Helping Ethiopian Jews break the cycles of poverty and racism in Israel

By Gila Noam, Israel and Overseas Director

130,000: That's the total size of the Ethiopian-Israeli community in Israel. But open up an Israeli newspaper these days and you'll be struck by how frequently this community is featured, often on the front pages. Reports of "white" Israelis banning the sale of apartments in their neighborhood to Ethiopian-Israelis; quotes of a school bus driver's racist comments to his 10-year old passengers; debates on whether to close down schools with 80% Ethiopian students and integrate them into mainstream schools; and yet another case of an Ethiopian-Israeli husband and father brutally murdering his wife within earshot of their horrified small children.

Participants in the Olim B'Yachad program

No doubt, this community is having the toughest time of any group in Israel's long history of integrating immigrants from 102 countries. Not so surprising when you think about what it takes for Ethiopians to find their place in the Israeli mainstream: make the huge leap from a traditional agrarian society to a modern Westernized economy; wear a wristwatch for the first time; struggle to learn a new language while being illiterate in one's native Amharic (as indeed 80% of this community are); find the inner strength to deal with the chaos caused by the breakdown of traditional family roles and retain their dignity as parents and as human beings.

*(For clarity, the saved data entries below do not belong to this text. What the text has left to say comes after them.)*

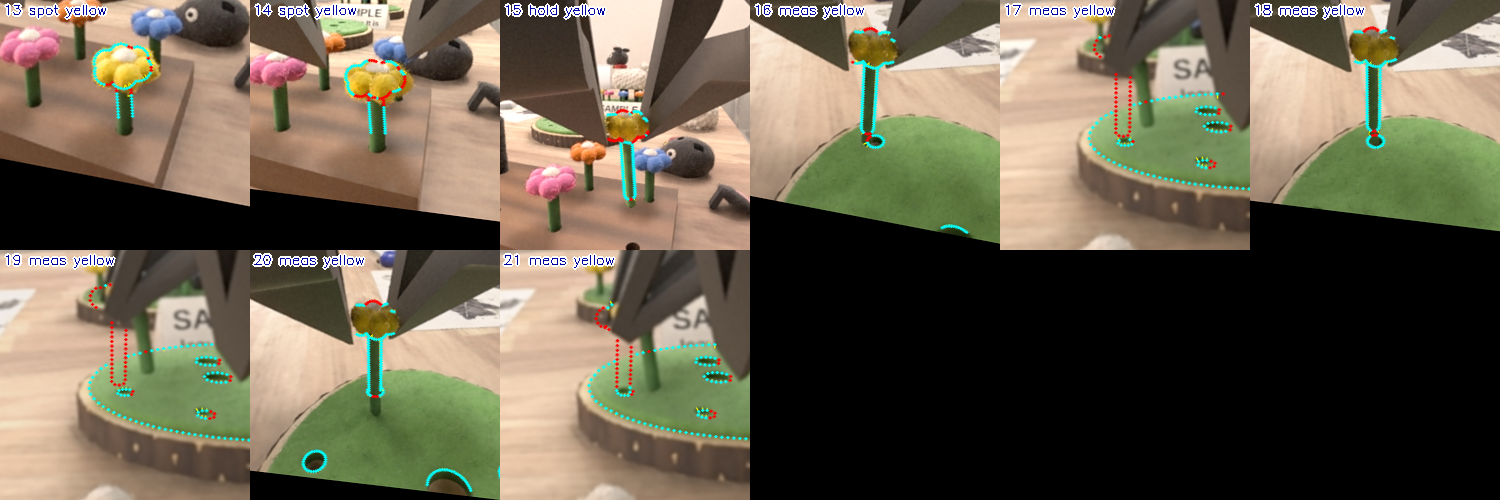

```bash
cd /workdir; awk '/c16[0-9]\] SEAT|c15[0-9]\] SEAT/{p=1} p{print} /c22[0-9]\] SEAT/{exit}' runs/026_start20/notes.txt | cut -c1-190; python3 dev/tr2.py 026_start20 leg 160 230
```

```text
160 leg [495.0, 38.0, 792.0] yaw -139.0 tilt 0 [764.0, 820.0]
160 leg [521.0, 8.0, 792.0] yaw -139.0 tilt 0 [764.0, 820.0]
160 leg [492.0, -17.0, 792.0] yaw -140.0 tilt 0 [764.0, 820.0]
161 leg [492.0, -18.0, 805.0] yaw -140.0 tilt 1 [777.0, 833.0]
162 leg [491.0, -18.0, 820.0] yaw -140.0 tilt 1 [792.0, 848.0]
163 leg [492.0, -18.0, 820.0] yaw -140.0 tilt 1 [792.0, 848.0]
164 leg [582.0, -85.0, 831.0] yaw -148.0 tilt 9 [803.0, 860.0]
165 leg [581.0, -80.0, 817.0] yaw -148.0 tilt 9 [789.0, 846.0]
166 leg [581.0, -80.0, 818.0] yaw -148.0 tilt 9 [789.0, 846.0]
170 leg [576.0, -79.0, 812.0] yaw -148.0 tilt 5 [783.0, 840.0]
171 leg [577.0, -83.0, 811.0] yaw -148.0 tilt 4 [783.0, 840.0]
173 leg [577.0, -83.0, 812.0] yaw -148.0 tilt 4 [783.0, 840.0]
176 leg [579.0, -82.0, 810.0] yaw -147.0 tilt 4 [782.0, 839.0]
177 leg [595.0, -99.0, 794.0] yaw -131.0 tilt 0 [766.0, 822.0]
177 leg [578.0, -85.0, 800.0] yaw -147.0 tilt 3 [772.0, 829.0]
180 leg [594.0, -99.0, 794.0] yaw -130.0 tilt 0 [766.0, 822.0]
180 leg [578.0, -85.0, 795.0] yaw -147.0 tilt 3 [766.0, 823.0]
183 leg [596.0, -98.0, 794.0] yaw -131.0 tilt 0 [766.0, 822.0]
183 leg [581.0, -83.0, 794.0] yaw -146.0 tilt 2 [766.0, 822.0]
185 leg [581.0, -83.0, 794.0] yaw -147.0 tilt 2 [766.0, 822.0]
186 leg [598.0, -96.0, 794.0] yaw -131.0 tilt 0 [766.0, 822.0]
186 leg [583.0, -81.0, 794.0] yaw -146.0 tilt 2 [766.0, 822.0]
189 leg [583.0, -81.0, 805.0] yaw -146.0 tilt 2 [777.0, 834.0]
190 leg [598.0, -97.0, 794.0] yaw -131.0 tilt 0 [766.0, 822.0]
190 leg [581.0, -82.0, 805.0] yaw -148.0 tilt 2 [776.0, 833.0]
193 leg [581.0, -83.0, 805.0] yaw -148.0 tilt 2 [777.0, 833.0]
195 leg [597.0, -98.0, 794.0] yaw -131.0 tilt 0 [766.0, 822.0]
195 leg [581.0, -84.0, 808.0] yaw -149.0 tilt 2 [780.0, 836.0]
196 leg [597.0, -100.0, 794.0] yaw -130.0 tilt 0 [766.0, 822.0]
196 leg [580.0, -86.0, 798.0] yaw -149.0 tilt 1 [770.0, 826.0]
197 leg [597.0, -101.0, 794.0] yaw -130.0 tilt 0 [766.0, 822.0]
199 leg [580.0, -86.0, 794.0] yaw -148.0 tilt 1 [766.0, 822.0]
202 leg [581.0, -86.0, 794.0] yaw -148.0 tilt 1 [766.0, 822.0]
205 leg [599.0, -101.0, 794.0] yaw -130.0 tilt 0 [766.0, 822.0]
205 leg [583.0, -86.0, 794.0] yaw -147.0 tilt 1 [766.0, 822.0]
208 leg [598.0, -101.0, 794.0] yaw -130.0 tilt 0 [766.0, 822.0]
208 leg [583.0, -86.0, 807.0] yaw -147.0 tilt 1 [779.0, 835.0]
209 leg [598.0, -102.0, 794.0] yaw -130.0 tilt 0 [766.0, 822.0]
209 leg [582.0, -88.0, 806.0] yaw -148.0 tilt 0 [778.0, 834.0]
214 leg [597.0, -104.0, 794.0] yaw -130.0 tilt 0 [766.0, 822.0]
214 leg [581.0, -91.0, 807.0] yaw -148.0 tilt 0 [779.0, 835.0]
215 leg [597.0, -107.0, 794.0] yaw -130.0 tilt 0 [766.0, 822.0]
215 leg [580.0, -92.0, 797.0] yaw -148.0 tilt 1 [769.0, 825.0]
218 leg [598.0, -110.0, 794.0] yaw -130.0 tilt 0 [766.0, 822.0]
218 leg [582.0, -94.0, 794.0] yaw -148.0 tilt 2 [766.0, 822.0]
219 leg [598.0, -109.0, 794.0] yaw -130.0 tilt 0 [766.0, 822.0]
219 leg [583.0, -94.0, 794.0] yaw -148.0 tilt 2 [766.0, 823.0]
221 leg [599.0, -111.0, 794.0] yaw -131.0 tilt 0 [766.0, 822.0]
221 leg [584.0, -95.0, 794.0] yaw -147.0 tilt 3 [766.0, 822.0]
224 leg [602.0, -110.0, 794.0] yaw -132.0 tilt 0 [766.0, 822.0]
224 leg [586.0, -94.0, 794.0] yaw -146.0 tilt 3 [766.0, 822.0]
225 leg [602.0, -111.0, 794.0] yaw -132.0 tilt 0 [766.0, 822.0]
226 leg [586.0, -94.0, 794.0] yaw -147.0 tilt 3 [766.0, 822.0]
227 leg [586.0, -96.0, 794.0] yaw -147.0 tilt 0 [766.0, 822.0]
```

STEP BY STEP, THIS COMMUNITY IS FINDING ITS PLACE IN ISRAELI SOCIETY End of story? Doom and gloom? Far from it, because with the huge challenges, there is also much positive news to report. Step by step, this community is finding its place in Israeli society. The good news may not attract the headlines as much as the bad, but it's real, exciting, and growing day by day.

For the past two decades, our Jewish Community Federation and Endowment Fund has been a driving force in helping to create so much of this dramatic change by funding programs that support social justice and promote equal opportunity. Just a few examples: In 2004 there was a total of 4 Ethiopian-Israelis working in Israel's thriving hi-tech industry. Today there are over 200. How did this happen?

This 50-fold increase can be attributed almost entirely to the vision of Asher Elias, a young Ethiopian-Israeli computer engineer, who left his own hi-tech job to combat discrimination by developing a unique program, "Tech-Career." The program provides opportunities to better integrate Ethiopians into higher levels of Israeli society through technology and software training, ultimately placing participants in high tech industry careers. The unique methodology of this program, cloistered in the serene setting of a kibbutz so that students can totally immerse themselves in their studies, has achieved amazing results, with its graduates not only finding jobs, but also giving back to the community by serving as role models for Ethiopian-Israeli teens. Watch how.  

OVER 50% OF THE ETHIOPIAN-ISRAELI COMMUNITY IS CAUGHT IN A DEVASTATING CYCLE OF POVERTY There are many Ethiopian-Israeli single mothers with minimal formal schooling who attend the Jewelry Arts School initiated by Isaac and Orna Levy. Through their high-end jewelry design business, Yvel, the Levy's are deeply committed to training and employing their students, securing a livelihood for graduates in either in Yvel or at other high-quality jewelry firms. Today, these mothers are exhibiting and selling their art all over Israel and their beaming faces speak volumes about what this program means to them.

Yifat Ovadya

Another example of growth, change, and hope borne out of the vision of one person is Yifat Ovadya, a young attorney in one of Israel's most prestigious law firms. Yifat simply couldn’t tolerate the fact that university graduates in the Ethiopian-Israeli community were working as security guards, or not working at all and had slim chances of being interviewed for jobs commensurate with their education. And so, in 2007, she left her law practice and developed the Olim B'Yachad program that has recruited over 200 prominent business and professional leaders who mentor Ethiopian-Israeli university graduates in a holistic and intensive way, and open doors which would otherwise remained firmly shut. Today, of the 360 graduates of the program, 85% are employed in jobs in some of Israel's leading law and accounting firms, in hi-tech, and in other rewarding jobs, which take full advantage of their expertise. In turn, program graduates are giving back, volunteering to help other Ethiopian-Israelis.

Challenges can be overcome and success can be achieved

These groundbreaking and high-impact programs target different populations within the Ethiopian-Israeli community, and they have many things in common. All were developed by visionaries who care deeply about the Ethiopian-Israeli community and about Israel as a just society. All are being funded by the Jewish Community Federation and Endowment Fund. And all are transforming the lives of thousands of Israeli’s from the entire mosaic of this complex society. And in so doing, they are all helping Israel realize the promise of its origin – a country based on freedom, justice, peace and equality for all its citizens.